El Refugio Turgalium tiene 44 perros y 12 gatos y está lleno

A principios de junio, entrará a trabajar un operario municipal en estas instalaciones

Javier Sánchez Pablos
JAVIER SÁNCHEZ PABLOS

El Refugio Turgalium, dirigido por la protectora de animales de la localidad, cuenta, en la actualidad, con 44 perros y 12 gatos, un número muy superior a meses anteriores. «Son muchos», sostiene el presidente de la entidad, Mario Gilabert. De hecho, los cheniles de las instalaciones están llenos. No obstante, se está a la espera de que puedan viajar tres canes hacia Francia, gracia a la colaboración de la asociación gala de mastines, además de alguna adopción más que hay prevista.

Este dirigente matiza que ya se vivió una época peor a finales de 2021, coincidiendo con el término de la caza, apareciendo perros abandonados como mastines y podencos.

Gilabert recuerda que los animales que llegan al refugio son perros o gatos abandonados por sus dueños.
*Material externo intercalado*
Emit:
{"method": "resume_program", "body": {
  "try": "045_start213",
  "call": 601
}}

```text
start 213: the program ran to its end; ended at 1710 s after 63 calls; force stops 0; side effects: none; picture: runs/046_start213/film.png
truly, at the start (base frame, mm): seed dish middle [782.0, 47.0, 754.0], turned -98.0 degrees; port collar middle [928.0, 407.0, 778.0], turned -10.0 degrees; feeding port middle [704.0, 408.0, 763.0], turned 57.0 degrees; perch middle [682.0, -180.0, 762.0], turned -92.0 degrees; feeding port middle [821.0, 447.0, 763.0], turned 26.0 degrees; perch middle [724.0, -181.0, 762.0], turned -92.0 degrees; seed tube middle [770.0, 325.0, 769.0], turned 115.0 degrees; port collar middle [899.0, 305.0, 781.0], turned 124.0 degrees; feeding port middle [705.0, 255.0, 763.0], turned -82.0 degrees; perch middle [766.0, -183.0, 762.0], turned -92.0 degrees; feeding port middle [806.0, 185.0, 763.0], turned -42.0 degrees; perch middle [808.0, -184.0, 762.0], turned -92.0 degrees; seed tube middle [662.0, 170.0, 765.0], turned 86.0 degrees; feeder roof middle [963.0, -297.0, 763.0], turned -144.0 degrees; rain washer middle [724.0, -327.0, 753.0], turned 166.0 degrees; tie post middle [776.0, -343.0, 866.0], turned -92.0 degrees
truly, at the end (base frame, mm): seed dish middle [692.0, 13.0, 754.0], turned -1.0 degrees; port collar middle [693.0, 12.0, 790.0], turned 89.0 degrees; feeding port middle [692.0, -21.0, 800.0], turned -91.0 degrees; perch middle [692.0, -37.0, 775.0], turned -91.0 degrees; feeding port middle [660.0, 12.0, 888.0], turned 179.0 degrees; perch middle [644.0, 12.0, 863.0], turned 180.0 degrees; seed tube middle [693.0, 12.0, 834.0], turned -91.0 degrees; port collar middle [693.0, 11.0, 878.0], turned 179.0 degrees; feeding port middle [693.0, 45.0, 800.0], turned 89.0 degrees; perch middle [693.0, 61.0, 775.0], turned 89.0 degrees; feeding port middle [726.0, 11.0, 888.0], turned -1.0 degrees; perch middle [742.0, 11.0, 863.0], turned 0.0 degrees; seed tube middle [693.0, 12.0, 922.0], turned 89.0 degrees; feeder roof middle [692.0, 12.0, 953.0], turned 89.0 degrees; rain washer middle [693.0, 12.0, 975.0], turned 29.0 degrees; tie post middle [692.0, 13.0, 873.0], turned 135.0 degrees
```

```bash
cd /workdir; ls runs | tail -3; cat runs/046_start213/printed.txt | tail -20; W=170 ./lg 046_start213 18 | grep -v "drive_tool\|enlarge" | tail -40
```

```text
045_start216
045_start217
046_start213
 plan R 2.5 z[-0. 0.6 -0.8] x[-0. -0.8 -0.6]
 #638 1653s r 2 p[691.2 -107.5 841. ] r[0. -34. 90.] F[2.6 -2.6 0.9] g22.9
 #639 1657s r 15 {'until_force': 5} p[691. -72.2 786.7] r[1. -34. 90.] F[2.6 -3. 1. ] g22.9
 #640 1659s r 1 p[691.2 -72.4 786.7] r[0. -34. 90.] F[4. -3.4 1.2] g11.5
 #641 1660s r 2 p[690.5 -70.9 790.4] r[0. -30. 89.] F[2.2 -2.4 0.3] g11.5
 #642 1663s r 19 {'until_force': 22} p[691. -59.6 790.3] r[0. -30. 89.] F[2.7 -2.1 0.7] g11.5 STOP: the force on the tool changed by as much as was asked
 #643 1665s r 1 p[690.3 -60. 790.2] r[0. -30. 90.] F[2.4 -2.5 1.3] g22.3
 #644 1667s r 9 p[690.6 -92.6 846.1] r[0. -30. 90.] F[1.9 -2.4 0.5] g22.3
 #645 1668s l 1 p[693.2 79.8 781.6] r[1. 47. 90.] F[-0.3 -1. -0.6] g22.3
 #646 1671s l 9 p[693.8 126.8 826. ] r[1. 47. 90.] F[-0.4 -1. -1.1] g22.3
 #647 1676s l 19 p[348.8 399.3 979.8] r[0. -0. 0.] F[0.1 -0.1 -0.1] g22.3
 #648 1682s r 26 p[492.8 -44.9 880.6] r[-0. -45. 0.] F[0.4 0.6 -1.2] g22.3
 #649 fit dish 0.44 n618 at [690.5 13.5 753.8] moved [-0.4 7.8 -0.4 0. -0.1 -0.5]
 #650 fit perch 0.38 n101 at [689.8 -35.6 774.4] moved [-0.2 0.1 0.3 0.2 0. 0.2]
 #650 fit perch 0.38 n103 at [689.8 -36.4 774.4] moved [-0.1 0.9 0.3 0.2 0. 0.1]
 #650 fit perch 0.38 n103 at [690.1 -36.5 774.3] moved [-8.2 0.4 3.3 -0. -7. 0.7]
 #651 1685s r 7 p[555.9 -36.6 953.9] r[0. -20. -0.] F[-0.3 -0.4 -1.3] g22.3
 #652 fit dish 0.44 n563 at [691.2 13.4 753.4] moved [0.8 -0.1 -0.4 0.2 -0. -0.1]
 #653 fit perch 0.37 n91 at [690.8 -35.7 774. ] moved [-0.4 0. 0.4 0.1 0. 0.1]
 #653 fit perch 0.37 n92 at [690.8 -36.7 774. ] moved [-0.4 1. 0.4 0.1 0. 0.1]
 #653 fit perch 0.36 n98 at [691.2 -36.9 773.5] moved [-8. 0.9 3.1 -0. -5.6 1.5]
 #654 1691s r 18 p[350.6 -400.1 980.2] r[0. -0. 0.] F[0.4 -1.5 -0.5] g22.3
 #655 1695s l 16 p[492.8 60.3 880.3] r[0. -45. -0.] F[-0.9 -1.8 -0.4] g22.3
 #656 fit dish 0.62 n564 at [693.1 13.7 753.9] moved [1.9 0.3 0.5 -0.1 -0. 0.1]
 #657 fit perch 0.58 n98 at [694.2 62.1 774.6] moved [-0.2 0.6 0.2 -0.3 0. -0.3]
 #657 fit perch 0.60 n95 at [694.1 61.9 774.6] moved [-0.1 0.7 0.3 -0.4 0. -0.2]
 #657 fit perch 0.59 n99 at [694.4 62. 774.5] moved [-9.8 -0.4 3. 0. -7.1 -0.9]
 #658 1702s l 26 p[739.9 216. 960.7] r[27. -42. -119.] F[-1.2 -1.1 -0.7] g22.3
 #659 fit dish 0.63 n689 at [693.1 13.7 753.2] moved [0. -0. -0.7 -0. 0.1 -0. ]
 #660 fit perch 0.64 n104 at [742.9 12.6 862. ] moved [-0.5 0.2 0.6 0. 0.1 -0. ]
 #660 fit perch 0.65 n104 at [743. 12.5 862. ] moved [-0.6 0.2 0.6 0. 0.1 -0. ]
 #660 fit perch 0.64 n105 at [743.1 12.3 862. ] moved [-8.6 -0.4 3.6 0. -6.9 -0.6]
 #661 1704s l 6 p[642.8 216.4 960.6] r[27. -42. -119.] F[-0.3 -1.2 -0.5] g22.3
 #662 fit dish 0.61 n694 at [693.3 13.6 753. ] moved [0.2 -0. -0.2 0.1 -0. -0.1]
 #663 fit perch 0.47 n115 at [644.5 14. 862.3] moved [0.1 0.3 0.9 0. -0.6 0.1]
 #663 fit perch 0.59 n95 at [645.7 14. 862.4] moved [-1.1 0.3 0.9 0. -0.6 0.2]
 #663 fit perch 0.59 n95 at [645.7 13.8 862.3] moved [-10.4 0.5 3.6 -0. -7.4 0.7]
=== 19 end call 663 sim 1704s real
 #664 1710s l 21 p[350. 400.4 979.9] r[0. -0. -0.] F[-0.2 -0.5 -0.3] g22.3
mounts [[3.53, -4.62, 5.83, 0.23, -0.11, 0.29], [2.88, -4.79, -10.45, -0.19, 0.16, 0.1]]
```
En casos puntuales, se recogen animales de personas mayores que, por diferentes circunstancias, no se pueden hacer cargo de ellos o que fallecen, «Lo que no estamos dispuestos a recoger son los caprichos de la gente, porque nosotros siempre defendemos que hay que ser responsables con los animales», explica este dirigente.

La protectora cuenta con un grupo de jóvenes voluntarios. Siempre que los estudios se lo permiten, los fines de semana colaboran sacando a los animales de paseo por los aledaños del refugio o haciendo otras tareas. «A los perros les viene bien para sociabilizarse y para aprender a caminar con correa, entre otras acciones».

Este responsable, asimismo, resalta que se va a contar con un trabajador municipal. Gilabert recuerda que hacía dos años que se llevaba solicitando al Consistorio este personal, ya que anteriormente se disponía de un operario. Ahora, la idea es que comience a trabajar a principios de junio. Este dirigente considera que es necesario su labor, sobre todo, los días de diario.

Recuerda, asimismo, que sigue vigente el acuerdo con el Ayuntamiento, por el que se recibe una subvención para para poder llevar a cabo una serie de acciones, que de otro modo no se podría. «Cada perro que llega, está sin chips, sin vacunas y hay que castrarlo, analíticas, junto a otros cuidados y eso lleva unos gastos, más la comida», explica.